I liked How to Fail at Almost Everything and Still Win Big: Kind of the Story of My Life by Scott Adams, the creator of the comic strip Dilbert. I don’t normally like ‘success’ books, but in this one is pretty good and very practical.
Here are some of my notes:
On Comics
Making comics is a process by which you strip out the unnecessary noise from a situation until all that is left is the absurd-yet-true core.
On Bullshit
Most people think they have perfectly good bullshit detectors. But if that were the case, trial juries would always be unanimous, and we’d all have the same religious beliefs.
On Failure
At this point in my story, you might have the following question: What kind of idiot puts himself in a position to be humiliated in front of a thousand people? It’s a fair question. The answer is a long one. It will take this entire book to answer it right. The short answer is that over the years I have cultivated a unique relationship with failure. I invite it. I survive it. I appreciate it. And then I mug the shit out of it
On Lucky Streaks
The way our brains are wired, the lucky streaks feel good even if we know they are nothing but chance.

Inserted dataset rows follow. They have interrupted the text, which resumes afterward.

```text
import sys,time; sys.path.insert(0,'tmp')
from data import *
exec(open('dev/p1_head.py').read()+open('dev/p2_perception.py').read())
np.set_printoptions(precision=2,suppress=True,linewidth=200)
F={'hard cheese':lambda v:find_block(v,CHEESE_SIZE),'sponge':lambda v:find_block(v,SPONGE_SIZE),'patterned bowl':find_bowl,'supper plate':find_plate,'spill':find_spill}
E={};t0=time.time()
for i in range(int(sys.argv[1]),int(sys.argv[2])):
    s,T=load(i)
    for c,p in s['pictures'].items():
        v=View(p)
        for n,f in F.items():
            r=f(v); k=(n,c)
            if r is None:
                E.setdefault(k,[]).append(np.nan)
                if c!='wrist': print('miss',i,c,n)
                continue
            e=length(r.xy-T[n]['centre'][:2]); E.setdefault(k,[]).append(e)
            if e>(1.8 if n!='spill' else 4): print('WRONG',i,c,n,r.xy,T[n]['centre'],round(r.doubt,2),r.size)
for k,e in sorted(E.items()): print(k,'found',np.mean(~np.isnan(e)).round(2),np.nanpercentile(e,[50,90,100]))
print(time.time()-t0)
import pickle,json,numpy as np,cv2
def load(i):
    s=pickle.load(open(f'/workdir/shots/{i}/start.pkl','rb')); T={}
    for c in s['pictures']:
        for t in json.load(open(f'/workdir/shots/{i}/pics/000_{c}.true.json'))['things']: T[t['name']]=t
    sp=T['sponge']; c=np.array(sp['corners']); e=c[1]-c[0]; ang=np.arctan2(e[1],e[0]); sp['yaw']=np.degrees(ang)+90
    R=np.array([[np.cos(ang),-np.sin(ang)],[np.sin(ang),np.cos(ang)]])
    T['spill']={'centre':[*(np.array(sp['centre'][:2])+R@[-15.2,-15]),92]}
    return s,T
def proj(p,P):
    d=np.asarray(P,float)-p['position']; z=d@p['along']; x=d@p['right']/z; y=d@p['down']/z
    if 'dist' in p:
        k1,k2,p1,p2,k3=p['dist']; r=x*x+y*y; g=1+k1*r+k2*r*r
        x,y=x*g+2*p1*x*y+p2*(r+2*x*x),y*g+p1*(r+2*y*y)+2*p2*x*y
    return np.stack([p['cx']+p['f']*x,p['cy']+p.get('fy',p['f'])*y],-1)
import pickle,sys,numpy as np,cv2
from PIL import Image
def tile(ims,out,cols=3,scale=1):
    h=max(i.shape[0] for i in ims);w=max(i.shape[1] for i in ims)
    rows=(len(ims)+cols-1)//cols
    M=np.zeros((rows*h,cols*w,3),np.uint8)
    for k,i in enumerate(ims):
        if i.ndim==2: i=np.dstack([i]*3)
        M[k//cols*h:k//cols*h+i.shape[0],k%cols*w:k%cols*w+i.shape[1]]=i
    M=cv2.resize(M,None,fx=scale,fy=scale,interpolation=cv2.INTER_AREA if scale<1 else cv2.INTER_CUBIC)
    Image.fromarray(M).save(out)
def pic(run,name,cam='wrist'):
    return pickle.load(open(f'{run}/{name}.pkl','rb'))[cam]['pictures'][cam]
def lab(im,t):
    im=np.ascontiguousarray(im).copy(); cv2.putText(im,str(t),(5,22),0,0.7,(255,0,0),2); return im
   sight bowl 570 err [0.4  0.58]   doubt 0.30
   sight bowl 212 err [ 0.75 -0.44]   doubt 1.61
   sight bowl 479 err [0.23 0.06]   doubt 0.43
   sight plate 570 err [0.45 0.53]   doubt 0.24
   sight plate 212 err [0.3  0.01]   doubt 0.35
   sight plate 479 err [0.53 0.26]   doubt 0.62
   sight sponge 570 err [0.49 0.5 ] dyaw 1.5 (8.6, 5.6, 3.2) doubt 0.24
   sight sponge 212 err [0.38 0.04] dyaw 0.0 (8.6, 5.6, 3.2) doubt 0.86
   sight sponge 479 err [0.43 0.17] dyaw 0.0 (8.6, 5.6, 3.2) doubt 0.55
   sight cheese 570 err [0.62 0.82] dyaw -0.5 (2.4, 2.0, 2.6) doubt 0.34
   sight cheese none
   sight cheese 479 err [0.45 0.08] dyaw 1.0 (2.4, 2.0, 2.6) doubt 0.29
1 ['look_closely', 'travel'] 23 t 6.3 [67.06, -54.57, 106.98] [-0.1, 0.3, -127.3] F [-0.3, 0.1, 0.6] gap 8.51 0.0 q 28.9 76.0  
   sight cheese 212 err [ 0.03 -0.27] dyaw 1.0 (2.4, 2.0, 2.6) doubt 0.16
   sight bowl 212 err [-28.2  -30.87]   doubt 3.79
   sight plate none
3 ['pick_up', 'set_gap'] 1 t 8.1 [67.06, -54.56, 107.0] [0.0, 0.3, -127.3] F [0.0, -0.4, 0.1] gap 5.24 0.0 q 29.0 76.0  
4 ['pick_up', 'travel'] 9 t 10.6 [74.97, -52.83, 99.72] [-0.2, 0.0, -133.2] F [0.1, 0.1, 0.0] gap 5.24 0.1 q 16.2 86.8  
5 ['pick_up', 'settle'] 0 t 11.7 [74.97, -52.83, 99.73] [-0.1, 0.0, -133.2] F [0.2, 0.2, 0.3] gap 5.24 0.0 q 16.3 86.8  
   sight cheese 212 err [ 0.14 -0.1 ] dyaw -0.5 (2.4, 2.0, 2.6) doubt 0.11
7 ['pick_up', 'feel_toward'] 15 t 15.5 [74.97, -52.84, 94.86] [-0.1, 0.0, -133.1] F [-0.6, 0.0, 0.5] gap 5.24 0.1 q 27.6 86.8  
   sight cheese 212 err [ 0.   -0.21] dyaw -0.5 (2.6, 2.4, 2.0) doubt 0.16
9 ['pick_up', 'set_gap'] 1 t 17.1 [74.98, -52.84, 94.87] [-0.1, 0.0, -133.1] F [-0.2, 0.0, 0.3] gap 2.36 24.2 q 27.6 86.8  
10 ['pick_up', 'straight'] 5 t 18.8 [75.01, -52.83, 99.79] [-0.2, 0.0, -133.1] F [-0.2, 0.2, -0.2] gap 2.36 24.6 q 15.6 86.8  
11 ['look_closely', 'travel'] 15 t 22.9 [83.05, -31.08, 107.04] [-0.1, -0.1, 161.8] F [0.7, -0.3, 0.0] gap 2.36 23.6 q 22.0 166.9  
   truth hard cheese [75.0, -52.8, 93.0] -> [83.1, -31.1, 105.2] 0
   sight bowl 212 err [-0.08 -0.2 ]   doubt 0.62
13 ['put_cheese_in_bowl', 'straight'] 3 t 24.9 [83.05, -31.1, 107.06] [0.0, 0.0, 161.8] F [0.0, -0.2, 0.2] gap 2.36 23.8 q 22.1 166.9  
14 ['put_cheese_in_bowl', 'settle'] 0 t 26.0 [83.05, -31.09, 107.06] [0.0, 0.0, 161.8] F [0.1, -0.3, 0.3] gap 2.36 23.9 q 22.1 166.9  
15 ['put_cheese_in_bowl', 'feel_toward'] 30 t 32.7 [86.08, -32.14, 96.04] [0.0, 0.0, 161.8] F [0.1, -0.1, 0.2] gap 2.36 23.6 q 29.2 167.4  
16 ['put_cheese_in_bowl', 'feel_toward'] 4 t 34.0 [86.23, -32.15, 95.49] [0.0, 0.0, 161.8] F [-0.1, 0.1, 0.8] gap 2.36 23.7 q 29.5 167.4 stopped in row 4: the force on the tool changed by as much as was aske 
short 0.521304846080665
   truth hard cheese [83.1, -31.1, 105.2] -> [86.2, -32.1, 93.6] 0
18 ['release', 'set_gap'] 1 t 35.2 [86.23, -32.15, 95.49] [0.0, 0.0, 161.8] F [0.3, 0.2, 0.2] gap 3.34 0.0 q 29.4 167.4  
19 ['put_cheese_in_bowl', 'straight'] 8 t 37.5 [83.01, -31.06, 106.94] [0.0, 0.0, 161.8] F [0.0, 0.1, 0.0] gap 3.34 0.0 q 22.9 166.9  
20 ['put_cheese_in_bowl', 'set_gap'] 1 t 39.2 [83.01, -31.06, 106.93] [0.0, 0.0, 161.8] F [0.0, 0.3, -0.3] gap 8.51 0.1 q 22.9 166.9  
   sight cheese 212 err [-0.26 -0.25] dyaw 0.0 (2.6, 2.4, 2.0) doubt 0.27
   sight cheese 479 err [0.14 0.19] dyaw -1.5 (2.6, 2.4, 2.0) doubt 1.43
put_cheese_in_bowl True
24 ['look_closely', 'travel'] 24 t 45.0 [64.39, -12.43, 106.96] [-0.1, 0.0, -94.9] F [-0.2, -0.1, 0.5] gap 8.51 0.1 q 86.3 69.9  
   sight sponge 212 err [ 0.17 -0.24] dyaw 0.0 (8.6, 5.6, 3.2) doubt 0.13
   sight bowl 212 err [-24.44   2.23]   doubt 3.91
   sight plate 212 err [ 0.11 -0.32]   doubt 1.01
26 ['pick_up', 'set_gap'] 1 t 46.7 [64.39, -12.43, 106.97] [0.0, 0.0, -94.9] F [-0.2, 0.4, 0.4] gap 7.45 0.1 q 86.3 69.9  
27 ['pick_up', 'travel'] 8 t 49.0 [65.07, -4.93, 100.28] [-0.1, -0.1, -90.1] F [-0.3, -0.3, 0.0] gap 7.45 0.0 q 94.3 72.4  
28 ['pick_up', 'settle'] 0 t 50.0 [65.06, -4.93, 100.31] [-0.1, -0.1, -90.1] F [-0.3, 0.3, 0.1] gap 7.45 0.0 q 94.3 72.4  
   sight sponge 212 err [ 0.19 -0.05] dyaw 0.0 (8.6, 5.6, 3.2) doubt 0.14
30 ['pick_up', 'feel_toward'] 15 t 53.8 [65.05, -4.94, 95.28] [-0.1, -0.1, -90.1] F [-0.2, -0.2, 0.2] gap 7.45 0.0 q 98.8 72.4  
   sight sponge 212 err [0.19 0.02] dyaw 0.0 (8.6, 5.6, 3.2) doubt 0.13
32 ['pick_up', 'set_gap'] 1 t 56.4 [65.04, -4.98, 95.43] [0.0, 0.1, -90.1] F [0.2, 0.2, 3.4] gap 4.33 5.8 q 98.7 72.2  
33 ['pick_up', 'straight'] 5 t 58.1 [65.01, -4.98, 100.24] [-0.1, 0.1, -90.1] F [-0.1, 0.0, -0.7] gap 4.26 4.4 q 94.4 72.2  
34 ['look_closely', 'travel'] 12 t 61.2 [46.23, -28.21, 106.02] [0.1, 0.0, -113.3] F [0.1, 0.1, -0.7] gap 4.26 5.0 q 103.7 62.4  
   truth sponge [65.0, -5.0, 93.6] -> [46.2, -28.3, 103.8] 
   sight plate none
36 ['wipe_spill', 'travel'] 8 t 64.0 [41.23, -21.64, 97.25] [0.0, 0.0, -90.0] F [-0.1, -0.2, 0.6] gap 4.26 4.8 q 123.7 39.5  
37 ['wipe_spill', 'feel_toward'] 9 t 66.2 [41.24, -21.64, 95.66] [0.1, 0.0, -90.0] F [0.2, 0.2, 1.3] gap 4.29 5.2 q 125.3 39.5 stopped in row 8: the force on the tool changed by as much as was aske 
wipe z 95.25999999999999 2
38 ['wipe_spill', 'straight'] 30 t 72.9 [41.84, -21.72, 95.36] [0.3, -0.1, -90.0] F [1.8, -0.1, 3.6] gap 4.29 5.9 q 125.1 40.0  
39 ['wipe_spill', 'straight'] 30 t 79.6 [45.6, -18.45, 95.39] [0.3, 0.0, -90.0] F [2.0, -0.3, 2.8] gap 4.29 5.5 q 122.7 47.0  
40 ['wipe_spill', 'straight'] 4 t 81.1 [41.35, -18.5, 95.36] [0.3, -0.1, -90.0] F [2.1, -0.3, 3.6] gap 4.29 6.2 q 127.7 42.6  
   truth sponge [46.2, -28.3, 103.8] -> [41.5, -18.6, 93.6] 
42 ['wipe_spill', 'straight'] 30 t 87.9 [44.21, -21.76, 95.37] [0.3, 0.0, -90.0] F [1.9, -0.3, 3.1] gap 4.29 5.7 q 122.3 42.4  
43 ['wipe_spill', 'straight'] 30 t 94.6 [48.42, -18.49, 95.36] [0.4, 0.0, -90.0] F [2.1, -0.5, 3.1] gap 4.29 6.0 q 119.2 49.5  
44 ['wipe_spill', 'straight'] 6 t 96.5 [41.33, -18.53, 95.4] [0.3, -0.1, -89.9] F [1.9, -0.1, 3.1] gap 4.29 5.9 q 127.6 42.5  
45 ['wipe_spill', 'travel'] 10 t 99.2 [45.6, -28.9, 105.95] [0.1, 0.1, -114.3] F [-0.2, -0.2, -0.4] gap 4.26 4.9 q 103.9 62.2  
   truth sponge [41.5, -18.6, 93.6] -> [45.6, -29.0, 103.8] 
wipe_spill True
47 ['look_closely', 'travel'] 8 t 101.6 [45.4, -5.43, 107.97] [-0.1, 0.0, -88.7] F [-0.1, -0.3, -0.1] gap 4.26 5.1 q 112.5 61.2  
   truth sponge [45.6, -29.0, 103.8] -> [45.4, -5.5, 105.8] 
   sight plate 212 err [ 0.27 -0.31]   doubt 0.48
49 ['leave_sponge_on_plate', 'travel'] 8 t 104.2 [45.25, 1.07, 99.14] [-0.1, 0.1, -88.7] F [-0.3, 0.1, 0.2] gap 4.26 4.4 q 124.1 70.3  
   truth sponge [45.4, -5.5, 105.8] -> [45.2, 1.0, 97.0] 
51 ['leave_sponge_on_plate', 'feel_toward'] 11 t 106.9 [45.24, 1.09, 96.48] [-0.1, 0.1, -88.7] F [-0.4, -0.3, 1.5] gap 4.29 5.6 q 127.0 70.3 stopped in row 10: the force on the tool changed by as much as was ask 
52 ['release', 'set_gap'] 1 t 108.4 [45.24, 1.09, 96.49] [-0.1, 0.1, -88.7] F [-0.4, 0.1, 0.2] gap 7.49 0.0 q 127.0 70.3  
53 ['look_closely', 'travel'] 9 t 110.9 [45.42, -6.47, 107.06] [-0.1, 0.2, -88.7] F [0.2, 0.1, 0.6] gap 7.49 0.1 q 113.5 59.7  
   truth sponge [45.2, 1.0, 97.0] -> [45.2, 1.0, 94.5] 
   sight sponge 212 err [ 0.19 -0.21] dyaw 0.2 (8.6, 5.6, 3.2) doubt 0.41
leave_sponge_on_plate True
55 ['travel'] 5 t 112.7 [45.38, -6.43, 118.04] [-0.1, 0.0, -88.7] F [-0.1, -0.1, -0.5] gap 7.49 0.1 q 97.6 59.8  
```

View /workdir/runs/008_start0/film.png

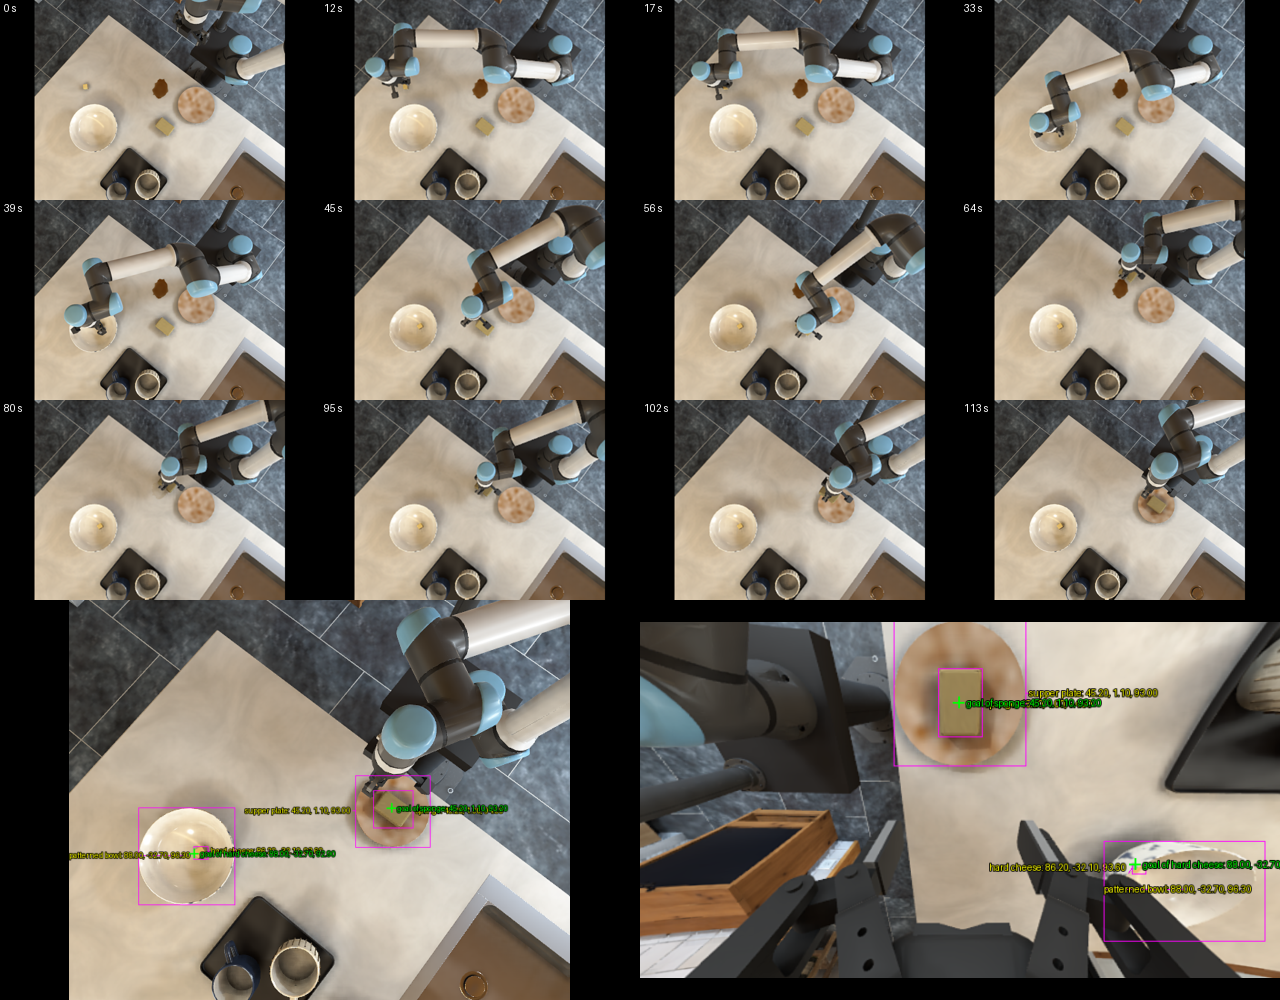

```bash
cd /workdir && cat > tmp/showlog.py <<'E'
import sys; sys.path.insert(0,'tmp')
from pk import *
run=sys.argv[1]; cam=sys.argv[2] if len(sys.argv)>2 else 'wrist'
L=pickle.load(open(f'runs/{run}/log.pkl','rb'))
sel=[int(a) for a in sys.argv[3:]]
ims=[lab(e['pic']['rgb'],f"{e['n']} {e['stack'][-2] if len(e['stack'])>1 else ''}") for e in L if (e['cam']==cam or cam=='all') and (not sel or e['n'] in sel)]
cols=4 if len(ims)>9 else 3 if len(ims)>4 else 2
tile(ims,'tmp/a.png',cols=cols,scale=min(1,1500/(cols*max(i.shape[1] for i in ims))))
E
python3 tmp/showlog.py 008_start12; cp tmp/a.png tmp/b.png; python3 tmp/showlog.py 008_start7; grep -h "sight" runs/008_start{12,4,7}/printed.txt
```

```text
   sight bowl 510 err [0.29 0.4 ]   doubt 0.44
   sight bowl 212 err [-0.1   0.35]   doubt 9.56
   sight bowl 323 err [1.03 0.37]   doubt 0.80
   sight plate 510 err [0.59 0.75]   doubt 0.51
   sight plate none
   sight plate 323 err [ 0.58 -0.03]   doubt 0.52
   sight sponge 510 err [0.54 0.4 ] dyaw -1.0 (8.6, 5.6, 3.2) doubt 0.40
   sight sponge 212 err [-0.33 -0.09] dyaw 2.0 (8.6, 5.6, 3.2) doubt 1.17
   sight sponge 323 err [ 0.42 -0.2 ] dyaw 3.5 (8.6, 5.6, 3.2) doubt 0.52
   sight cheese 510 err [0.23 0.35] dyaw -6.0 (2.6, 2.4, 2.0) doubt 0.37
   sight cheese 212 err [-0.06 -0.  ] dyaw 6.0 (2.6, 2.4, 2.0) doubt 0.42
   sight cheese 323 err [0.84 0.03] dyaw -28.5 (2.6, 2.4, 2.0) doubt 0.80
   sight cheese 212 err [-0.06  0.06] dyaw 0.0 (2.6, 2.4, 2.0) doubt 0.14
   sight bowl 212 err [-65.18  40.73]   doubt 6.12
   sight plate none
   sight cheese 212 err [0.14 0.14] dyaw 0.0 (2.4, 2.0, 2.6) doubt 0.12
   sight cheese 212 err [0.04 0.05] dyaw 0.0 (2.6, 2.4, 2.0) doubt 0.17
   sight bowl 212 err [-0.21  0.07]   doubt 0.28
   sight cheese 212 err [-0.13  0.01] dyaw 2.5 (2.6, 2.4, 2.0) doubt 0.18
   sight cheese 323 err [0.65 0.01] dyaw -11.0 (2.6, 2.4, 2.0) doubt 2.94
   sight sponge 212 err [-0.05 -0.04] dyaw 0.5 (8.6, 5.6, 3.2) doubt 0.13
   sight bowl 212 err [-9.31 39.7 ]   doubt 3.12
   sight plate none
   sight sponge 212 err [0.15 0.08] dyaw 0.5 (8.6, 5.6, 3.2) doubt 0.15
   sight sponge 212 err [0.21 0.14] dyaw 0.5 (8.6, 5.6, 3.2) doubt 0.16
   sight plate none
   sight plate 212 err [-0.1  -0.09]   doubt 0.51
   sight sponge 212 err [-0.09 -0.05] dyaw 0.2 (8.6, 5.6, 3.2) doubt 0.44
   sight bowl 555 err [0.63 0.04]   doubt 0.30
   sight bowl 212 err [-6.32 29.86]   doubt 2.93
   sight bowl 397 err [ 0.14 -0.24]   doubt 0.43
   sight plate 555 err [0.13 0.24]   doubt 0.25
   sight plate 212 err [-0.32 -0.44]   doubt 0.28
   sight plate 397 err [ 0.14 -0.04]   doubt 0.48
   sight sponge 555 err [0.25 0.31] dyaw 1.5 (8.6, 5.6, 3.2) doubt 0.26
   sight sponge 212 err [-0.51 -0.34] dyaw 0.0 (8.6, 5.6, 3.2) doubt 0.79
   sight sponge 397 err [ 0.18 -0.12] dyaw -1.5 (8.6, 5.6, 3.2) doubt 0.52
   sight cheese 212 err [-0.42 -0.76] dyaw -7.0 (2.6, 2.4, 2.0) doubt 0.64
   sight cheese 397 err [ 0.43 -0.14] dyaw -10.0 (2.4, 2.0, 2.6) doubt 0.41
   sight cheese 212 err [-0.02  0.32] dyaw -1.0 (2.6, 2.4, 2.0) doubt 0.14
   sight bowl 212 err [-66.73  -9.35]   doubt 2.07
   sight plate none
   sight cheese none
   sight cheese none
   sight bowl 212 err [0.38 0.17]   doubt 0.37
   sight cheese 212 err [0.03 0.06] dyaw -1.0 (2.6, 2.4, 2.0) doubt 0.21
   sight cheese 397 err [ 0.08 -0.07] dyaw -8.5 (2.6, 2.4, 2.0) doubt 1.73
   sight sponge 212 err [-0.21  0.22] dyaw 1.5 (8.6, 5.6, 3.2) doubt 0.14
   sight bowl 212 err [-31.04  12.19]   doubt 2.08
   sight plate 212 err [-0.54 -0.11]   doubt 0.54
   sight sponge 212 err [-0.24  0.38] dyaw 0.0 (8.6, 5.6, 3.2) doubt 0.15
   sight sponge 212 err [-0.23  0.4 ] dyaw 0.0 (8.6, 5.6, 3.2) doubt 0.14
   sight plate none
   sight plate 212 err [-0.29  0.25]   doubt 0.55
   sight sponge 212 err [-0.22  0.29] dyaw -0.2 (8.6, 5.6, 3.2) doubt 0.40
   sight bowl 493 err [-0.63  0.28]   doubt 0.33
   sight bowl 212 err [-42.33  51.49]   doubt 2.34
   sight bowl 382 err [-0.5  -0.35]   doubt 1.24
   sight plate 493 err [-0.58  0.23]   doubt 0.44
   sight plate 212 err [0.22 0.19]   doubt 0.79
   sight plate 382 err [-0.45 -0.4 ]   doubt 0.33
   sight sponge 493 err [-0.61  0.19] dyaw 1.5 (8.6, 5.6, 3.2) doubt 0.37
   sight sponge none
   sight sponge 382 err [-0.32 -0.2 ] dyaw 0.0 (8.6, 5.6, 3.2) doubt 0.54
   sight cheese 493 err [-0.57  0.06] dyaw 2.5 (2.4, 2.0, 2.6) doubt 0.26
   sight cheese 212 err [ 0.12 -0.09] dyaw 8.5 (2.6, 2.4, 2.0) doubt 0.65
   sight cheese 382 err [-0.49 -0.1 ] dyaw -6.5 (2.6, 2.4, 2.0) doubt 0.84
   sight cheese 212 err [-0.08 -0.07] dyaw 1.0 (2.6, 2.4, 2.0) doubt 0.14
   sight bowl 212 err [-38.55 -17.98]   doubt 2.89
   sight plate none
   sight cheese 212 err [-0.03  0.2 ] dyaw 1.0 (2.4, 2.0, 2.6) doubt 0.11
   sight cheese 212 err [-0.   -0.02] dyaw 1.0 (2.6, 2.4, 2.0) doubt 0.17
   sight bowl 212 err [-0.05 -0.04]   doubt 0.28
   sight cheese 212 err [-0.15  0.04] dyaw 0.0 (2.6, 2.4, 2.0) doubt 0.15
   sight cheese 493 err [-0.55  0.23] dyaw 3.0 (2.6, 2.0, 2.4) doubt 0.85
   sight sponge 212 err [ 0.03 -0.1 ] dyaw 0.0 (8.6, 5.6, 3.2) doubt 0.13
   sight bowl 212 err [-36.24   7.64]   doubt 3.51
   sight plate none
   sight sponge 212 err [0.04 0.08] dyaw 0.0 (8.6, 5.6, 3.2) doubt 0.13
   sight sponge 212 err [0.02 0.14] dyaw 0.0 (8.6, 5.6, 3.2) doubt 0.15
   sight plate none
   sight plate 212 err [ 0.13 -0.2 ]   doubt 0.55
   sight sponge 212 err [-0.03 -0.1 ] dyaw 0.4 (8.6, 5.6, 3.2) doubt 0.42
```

This was about the time I started to understand that timing is often the biggest component of success. And since timing is often hard to get right unless you are psychic, it makes sense to try different things until you get the timing right by luck.
Goals vs. Systems
One should have a system instead of a goal. (For job hunting) The system was to continually look for better options
The system-versus-goals model can be applied to most human endeavors. In the world of dieting, losing twenty pounds is a goal, but eating right is a system. In the exercise realm, running a marathon in under four hours is a goal, but exercising daily is a system. In business, making a million dollars is a goal, but being a serial entrepreneur is a system
For our purposes, let’s say a goal is a specific objective that you either achieve or don’t sometime in the future. A system is something you do on a regular basis that increases your odds of happiness in the long run. If you do something every day, it’s a system. If you’re waiting to achieve it someday in the future, it’s a goal
My proposition is that if you study people who succeed, you will see that most of them follow systems, not goals
On Success
One of the best pieces of advice I’ve ever heard goes something like this: If you want success, figure out the price, then pay it. It sounds trivial and obvious, but if you unpack the idea it has extraordinary power.
Once you become good at a few unimportant things, such as hobbies or sports, the habit of success stays with you on more important quests.
A great strategy for success in life is to become good at something, anything, and let that feeling propel you to new and better victories. Success can be habit-forming.
On Simplicity
Dilbert was designed from the start to be simple to create, and I continue to streamline the process. That simplicity has paid off big-time because it frees me to blog, write books, do interesting side projects, and still enjoy life
Another big advantage of simplification is that it frees up time, and time is one of your most valuable resources in the world. If you give an ant infinite time, it can move a mountain all by itself. In my case, I can run the equivalent of three separate careers (cartoonist, author, entrepreneur) in the same forty-hour week that would normally accommodate one job
On Happiness
Your attitude affects everything you do in your quest for success and happiness. A positive attitude is an important tool. It’s important to get it right. The best way to manage your attitude is by understanding your basic nature as a moist robot that can be programmed for happiness if you understand the user interface
On Attitude
Imagination is the interface to your attitude. You can literally imagine yourself to higher levels of energy.
The easiest way to manage your attitude is to consume as much feel-good entertainment as you can.
On The Big Picture
It’s smarter to see your big-idea projects as part of a system to improve your energy, contacts, and skills. From that viewpoint, if you have a big, interesting project in the works, you’re a winner every time you wake up.